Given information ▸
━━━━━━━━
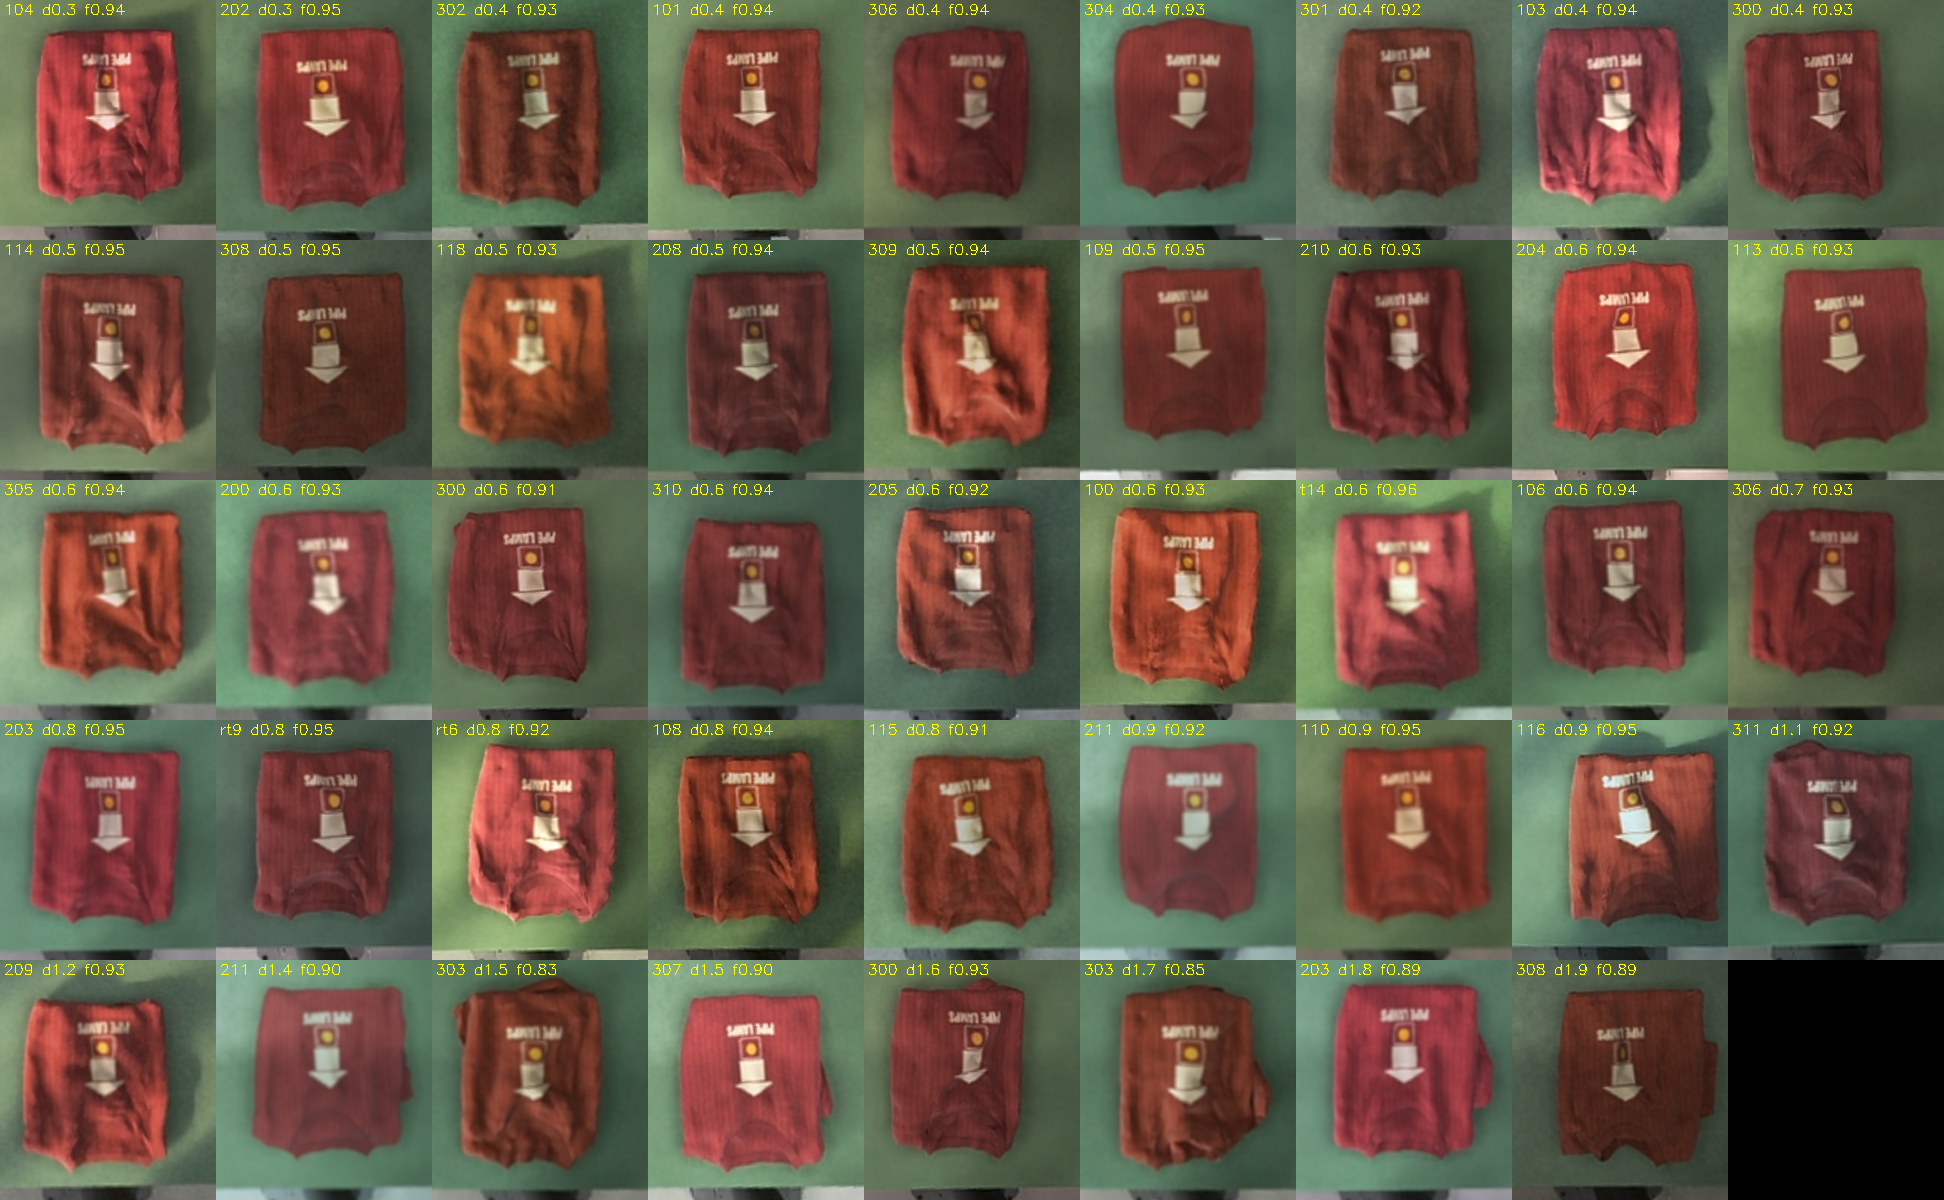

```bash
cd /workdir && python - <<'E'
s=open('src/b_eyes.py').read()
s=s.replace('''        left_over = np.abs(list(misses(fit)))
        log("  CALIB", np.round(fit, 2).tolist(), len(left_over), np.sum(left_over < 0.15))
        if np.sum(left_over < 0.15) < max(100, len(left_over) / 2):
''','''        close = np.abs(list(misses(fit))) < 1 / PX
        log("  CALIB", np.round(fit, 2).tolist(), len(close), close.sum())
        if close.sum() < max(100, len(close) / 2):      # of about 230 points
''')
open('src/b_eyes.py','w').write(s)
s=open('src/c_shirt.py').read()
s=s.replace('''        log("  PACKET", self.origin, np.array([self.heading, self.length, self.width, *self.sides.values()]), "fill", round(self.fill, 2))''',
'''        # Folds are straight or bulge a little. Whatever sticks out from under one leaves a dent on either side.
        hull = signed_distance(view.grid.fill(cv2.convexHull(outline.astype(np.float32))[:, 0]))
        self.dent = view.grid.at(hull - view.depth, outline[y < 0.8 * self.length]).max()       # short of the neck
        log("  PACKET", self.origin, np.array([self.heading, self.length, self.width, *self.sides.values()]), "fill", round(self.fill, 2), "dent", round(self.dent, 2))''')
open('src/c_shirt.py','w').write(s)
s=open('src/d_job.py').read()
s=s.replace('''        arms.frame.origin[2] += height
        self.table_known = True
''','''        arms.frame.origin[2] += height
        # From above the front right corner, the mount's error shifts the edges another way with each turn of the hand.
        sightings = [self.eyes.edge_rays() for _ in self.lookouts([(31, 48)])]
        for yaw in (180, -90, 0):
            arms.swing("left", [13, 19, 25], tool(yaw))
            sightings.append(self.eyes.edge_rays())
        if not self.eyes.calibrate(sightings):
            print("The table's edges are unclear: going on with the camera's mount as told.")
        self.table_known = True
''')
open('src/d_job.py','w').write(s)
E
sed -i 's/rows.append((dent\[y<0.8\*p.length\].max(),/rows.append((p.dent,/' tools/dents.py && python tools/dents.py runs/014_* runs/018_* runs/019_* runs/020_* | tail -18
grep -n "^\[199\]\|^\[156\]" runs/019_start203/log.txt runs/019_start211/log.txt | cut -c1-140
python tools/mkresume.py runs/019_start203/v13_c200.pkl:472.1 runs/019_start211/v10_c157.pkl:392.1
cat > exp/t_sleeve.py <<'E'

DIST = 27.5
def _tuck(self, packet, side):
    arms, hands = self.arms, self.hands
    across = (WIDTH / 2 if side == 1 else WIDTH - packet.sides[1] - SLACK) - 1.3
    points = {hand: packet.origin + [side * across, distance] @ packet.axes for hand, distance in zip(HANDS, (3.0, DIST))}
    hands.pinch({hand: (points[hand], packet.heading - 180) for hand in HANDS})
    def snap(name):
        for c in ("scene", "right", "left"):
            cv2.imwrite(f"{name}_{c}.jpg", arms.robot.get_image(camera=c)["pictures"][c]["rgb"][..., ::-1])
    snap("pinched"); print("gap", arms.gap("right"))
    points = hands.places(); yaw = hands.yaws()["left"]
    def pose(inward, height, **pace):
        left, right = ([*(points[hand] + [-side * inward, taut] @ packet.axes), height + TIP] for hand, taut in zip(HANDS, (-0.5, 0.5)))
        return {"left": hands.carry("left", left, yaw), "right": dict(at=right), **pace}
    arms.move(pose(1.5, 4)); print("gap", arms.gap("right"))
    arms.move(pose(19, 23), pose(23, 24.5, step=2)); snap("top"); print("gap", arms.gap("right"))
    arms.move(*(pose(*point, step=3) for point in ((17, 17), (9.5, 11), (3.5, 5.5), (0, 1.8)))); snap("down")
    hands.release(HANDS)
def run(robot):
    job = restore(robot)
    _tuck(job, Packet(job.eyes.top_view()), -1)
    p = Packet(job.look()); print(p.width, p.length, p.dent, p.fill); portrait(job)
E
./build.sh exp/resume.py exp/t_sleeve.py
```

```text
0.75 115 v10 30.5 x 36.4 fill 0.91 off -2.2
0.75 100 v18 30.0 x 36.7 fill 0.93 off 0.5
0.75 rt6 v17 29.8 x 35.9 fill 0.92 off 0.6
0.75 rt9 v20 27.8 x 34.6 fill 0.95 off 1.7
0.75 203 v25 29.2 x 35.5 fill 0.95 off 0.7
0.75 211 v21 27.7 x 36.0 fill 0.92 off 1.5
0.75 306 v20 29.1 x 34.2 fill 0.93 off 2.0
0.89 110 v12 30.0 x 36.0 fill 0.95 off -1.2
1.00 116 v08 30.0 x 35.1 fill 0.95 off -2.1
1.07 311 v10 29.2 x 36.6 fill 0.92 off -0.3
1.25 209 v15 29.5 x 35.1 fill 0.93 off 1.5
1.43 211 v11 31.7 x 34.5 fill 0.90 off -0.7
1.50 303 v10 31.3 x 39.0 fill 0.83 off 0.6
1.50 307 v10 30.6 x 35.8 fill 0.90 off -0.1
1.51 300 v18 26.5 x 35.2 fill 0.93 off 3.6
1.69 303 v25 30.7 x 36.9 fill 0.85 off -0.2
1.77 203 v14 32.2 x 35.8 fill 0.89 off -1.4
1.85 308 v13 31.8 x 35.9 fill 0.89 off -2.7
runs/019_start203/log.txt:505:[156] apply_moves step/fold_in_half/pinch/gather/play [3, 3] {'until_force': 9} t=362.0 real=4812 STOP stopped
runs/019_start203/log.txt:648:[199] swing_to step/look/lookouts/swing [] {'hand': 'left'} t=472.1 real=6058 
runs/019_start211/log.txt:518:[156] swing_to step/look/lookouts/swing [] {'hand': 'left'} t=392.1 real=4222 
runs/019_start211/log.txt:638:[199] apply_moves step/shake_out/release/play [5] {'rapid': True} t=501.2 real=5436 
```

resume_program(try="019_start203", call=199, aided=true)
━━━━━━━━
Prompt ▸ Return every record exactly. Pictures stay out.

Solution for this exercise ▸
```bash
cd /workdir && python - <<'E'
s=open('src/b_eyes.py').read()
s=s.replace('''        left_over = np.abs(list(misses(fit)))
        log("  CALIB", np.round(fit, 2).tolist(), len(left_over), np.sum(left_over < 0.15))
        if np.sum(left_over < 0.15) < max(100, len(left_over) / 2):
''','''        close = np.abs(list(misses(fit))) < 1 / PX
        log("  CALIB", np.round(fit, 2).tolist(), len(close), close.sum())
        if close.sum() < max(100, len(close) / 2):      # of about 230 points
''')
open('src/b_eyes.py','w').write(s)
s=open('src/c_shirt.py').read()
s=s.replace('''        log("  PACKET", self.origin, np.array([self.heading, self.length, self.width, *self.sides.values()]), "fill", round(self.fill, 2))''',
'''        # Folds are straight or bulge a little. Whatever sticks out from under one leaves a dent on either side.
        hull = signed_distance(view.grid.fill(cv2.convexHull(outline.astype(np.float32))[:, 0]))
        self.dent = view.grid.at(hull - view.depth, outline[y < 0.8 * self.length]).max()       # short of the neck
        log("  PACKET", self.origin, np.array([self.heading, self.length, self.width, *self.sides.values()]), "fill", round(self.fill, 2), "dent", round(self.dent, 2))''')
open('src/c_shirt.py','w').write(s)
s=open('src/d_job.py').read()
s=s.replace('''        arms.frame.origin[2] += height
        self.table_known = True
''','''        arms.frame.origin[2] += height
        # From above the front right corner, the mount's error shifts the edges another way with each turn of the hand.
        sightings = [self.eyes.edge_rays() for _ in self.lookouts([(31, 48)])]
        for yaw in (180, -90, 0):
            arms.swing("left", [13, 19, 25], tool(yaw))
            sightings.append(self.eyes.edge_rays())
        if not self.eyes.calibrate(sightings):
            print("The table's edges are unclear: going on with the camera's mount as told.")
        self.table_known = True
''')
open('src/d_job.py','w').write(s)
E
sed -i 's/rows.append((dent\[y<0.8\*p.length\].max(),/rows.append((p.dent,/' tools/dents.py && python tools/dents.py runs/014_* runs/018_* runs/019_* runs/020_* | tail -18
grep -n "^\[199\]\|^\[156\]" runs/019_start203/log.txt runs/019_start211/log.txt | cut -c1-140
python tools/mkresume.py runs/019_start203/v13_c200.pkl:472.1 runs/019_start211/v10_c157.pkl:392.1
cat > exp/t_sleeve.py <<'E'

DIST = 27.5
def _tuck(self, packet, side):
    arms, hands = self.arms, self.hands
    across = (WIDTH / 2 if side == 1 else WIDTH - packet.sides[1] - SLACK) - 1.3
    points = {hand: packet.origin + [side * across, distance] @ packet.axes for hand, distance in zip(HANDS, (3.0, DIST))}
    hands.pinch({hand: (points[hand], packet.heading - 180) for hand in HANDS})
    def snap(name):
        for c in ("scene", "right", "left"):
            cv2.imwrite(f"{name}_{c}.jpg", arms.robot.get_image(camera=c)["pictures"][c]["rgb"][..., ::-1])
    snap("pinched"); print("gap", arms.gap("right"))
    points = hands.places(); yaw = hands.yaws()["left"]
    def pose(inward, height, **pace):
        left, right = ([*(points[hand] + [-side * inward, taut] @ packet.axes), height + TIP] for hand, taut in zip(HANDS, (-0.5, 0.5)))
        return {"left": hands.carry("left", left, yaw), "right": dict(at=right), **pace}
    arms.move(pose(1.5, 4)); print("gap", arms.gap("right"))
    arms.move(pose(19, 23), pose(23, 24.5, step=2)); snap("top"); print("gap", arms.gap("right"))
    arms.move(*(pose(*point, step=3) for point in ((17, 17), (9.5, 11), (3.5, 5.5), (0, 1.8)))); snap("down")
    hands.release(HANDS)
def run(robot):
    job = restore(robot)
    _tuck(job, Packet(job.eyes.top_view()), -1)
    p = Packet(job.look()); print(p.width, p.length, p.dent, p.fill); portrait(job)
E
./build.sh exp/resume.py exp/t_sleeve.py
```

```text
0.75 115 v10 30.5 x 36.4 fill 0.91 off -2.2
0.75 100 v18 30.0 x 36.7 fill 0.93 off 0.5
0.75 rt6 v17 29.8 x 35.9 fill 0.92 off 0.6
0.75 rt9 v20 27.8 x 34.6 fill 0.95 off 1.7
0.75 203 v25 29.2 x 35.5 fill 0.95 off 0.7
0.75 211 v21 27.7 x 36.0 fill 0.92 off 1.5
0.75 306 v20 29.1 x 34.2 fill 0.93 off 2.0
0.89 110 v12 30.0 x 36.0 fill 0.95 off -1.2
1.00 116 v08 30.0 x 35.1 fill 0.95 off -2.1
1.07 311 v10 29.2 x 36.6 fill 0.92 off -0.3
1.25 209 v15 29.5 x 35.1 fill 0.93 off 1.5
1.43 211 v11 31.7 x 34.5 fill 0.90 off -0.7
1.50 303 v10 31.3 x 39.0 fill 0.83 off 0.6
1.50 307 v10 30.6 x 35.8 fill 0.90 off -0.1
1.51 300 v18 26.5 x 35.2 fill 0.93 off 3.6
1.69 303 v25 30.7 x 36.9 fill 0.85 off -0.2
1.77 203 v14 32.2 x 35.8 fill 0.89 off -1.4
1.85 308 v13 31.8 x 35.9 fill 0.89 off -2.7
runs/019_start203/log.txt:505:[156] apply_moves step/fold_in_half/pinch/gather/play [3, 3] {'until_force': 9} t=362.0 real=4812 STOP stopped
runs/019_start203/log.txt:648:[199] swing_to step/look/lookouts/swing [] {'hand': 'left'} t=472.1 real=6058 
runs/019_start211/log.txt:518:[156] swing_to step/look/lookouts/swing [] {'hand': 'left'} t=392.1 real=4222 
runs/019_start211/log.txt:638:[199] apply_moves step/shake_out/release/play [5] {'rapid': True} t=501.2 real=5436 
```

resume_program(try="019_start203", call=199, aided=true)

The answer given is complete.